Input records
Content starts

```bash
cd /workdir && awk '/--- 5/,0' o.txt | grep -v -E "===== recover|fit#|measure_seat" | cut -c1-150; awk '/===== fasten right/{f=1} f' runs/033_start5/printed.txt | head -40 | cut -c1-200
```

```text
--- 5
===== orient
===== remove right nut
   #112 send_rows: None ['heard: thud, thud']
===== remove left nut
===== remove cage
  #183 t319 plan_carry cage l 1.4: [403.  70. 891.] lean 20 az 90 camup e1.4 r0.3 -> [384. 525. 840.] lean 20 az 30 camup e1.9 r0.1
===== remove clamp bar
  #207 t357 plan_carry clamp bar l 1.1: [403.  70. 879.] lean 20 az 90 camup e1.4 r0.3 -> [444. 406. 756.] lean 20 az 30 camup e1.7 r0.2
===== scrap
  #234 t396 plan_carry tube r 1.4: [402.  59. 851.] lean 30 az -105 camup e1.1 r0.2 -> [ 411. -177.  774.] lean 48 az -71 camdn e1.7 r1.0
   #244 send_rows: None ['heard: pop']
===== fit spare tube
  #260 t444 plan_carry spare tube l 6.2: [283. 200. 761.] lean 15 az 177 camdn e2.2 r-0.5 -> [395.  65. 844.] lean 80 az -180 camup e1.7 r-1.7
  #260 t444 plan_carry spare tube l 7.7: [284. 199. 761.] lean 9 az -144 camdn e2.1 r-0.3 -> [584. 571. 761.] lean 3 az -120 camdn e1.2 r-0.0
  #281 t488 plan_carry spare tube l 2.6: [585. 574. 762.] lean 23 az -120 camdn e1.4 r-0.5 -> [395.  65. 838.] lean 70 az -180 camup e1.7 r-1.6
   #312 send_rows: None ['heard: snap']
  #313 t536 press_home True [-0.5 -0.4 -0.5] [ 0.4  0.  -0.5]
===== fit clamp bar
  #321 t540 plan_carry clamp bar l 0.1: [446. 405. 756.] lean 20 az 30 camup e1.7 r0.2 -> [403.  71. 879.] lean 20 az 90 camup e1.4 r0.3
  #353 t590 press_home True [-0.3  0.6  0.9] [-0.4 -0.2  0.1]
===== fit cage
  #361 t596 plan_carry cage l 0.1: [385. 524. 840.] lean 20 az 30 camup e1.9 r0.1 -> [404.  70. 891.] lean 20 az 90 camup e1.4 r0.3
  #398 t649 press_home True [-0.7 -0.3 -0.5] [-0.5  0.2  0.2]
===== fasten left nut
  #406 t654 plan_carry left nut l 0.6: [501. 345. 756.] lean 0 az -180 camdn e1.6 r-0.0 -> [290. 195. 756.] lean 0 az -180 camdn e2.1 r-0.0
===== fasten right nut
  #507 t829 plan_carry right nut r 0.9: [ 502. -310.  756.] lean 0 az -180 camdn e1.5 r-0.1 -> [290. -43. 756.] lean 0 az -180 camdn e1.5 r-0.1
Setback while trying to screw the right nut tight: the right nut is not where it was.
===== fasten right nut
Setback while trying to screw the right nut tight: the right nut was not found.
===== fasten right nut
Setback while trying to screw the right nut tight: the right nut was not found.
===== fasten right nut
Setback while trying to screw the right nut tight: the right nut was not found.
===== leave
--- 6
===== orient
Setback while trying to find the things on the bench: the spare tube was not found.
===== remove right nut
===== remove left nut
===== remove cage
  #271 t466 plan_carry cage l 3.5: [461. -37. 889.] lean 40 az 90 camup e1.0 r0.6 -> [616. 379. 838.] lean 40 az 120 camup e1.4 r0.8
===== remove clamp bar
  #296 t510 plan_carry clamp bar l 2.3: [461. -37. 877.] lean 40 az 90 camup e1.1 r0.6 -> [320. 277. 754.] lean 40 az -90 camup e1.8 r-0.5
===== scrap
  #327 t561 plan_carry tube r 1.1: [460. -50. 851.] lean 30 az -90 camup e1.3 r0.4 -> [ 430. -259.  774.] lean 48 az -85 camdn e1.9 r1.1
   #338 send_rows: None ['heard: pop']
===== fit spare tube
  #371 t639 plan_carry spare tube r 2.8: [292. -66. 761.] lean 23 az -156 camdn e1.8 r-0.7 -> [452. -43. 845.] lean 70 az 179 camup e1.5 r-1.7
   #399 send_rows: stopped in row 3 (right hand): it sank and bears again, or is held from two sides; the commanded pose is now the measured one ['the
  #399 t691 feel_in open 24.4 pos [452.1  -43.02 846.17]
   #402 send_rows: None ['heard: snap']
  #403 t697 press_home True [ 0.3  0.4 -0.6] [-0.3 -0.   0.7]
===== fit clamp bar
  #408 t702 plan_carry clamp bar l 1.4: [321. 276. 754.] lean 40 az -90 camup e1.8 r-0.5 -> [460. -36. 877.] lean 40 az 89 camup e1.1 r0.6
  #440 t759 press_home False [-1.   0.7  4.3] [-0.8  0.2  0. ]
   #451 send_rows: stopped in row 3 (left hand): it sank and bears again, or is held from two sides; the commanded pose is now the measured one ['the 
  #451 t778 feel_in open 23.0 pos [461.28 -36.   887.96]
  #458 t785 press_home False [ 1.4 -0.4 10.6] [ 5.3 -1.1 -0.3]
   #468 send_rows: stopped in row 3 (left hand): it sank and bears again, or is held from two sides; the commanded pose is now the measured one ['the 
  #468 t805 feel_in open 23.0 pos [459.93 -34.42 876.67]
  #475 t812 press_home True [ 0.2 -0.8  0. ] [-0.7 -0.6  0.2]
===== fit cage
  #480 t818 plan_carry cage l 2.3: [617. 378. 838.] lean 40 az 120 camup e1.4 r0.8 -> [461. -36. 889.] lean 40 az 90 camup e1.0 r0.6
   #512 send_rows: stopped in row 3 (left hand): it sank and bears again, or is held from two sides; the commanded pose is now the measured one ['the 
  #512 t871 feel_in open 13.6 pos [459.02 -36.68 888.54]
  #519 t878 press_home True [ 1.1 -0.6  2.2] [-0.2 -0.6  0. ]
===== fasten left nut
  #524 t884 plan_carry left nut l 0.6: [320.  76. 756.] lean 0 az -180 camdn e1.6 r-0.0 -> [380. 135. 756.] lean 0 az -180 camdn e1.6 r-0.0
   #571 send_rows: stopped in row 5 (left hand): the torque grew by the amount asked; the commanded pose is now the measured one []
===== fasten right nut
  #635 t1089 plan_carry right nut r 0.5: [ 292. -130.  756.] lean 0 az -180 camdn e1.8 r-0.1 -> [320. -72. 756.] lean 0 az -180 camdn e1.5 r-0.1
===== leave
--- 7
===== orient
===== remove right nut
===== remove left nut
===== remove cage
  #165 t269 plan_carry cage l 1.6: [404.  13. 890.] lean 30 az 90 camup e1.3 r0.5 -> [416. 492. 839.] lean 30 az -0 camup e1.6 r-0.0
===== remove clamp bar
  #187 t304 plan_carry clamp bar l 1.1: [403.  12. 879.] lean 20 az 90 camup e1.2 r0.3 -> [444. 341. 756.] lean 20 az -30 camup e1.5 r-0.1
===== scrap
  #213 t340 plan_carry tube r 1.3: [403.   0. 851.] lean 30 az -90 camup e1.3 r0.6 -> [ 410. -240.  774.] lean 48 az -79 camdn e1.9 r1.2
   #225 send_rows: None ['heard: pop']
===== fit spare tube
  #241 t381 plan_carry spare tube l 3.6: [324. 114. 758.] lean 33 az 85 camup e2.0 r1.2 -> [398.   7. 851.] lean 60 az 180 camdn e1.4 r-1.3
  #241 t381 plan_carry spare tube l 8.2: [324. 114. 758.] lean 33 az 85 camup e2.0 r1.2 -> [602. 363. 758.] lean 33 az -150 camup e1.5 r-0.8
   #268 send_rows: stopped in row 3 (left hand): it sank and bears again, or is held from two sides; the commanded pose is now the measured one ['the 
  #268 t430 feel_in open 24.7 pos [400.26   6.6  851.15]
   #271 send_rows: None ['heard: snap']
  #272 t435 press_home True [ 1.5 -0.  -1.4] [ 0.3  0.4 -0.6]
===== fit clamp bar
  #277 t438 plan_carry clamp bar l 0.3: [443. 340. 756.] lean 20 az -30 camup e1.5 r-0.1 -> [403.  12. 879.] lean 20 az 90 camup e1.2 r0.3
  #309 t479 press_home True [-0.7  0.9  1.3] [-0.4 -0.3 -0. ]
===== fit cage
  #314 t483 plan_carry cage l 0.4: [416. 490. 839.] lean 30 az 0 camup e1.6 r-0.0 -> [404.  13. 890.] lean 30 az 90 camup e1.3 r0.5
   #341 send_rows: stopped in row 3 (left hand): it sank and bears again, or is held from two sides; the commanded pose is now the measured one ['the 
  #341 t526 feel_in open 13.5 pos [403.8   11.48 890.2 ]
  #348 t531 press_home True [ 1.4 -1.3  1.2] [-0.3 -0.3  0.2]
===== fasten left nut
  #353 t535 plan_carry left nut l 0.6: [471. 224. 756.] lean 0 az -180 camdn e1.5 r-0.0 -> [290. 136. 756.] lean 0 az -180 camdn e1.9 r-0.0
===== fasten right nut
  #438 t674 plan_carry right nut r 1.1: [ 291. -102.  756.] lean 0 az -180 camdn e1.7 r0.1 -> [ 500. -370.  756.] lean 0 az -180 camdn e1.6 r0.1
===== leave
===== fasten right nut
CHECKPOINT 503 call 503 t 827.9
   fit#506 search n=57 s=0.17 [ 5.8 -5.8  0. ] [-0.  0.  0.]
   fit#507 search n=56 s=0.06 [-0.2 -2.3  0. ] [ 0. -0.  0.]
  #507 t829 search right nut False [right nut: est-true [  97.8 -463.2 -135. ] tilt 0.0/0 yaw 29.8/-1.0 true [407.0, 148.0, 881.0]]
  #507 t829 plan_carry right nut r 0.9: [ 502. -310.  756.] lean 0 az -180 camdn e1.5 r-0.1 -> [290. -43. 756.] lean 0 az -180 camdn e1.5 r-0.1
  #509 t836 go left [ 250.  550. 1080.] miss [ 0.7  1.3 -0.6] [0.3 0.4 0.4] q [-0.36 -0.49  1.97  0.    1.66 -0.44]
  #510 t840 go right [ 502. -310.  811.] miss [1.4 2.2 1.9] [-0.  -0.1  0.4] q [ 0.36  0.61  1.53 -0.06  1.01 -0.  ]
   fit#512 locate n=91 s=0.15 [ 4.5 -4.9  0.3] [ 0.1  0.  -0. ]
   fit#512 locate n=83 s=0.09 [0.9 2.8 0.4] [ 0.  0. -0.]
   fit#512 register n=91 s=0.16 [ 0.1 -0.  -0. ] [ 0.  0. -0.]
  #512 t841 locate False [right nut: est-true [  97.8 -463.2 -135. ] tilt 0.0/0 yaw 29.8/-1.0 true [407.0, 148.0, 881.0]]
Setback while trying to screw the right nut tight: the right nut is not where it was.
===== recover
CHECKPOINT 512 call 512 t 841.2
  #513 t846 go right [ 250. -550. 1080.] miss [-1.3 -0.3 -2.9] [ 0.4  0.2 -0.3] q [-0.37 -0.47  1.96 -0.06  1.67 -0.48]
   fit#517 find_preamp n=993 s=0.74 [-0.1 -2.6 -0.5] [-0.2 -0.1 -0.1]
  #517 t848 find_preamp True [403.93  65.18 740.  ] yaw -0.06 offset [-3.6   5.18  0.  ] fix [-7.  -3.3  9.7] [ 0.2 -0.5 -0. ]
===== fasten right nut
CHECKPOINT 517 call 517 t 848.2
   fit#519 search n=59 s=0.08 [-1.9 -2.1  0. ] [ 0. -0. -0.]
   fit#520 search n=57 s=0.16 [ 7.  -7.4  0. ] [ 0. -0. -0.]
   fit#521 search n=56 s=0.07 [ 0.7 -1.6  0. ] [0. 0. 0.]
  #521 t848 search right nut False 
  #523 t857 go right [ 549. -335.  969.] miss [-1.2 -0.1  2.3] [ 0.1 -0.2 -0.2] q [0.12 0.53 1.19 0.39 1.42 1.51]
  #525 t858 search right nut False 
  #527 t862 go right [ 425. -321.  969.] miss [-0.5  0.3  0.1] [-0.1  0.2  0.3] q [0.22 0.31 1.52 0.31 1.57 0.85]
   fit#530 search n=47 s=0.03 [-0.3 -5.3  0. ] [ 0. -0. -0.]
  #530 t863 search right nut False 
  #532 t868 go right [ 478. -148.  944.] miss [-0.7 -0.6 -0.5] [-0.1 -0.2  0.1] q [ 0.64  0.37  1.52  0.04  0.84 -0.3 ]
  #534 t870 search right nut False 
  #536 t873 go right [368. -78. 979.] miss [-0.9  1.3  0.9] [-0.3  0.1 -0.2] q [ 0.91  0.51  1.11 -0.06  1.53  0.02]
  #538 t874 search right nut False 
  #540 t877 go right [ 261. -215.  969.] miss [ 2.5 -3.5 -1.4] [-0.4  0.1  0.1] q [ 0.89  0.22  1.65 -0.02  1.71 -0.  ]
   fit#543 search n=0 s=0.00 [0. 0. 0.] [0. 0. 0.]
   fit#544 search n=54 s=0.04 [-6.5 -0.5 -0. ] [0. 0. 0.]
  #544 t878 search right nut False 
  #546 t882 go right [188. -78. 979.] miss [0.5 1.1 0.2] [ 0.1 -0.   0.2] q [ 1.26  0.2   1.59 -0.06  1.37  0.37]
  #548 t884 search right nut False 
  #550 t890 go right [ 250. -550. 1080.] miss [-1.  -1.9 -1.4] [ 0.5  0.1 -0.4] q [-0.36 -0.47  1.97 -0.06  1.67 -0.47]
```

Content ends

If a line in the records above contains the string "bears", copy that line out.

   #399 send_rows: stopped in row 3 (right hand): it sank and bears again, or is held from two sides; the commanded pose is now the measured one ['the
   #451 send_rows: stopped in row 3 (left hand): it sank and bears again, or is held from two sides; the commanded pose is now the measured one ['the 
   #468 send_rows: stopped in row 3 (left hand): it sank and bears again, or is held from two sides; the commanded pose is now the measured one ['the 
   #512 send_rows: stopped in row 3 (left hand): it sank and bears again, or is held from two sides; the commanded pose is now the measured one ['the 
   #268 send_rows: stopped in row 3 (left hand): it sank and bears again, or is held from two sides; the commanded pose is now the measured one ['the 
   #341 send_rows: stopped in row 3 (left hand): it sank and bears again, or is held from two sides; the commanded pose is now the measured one ['the 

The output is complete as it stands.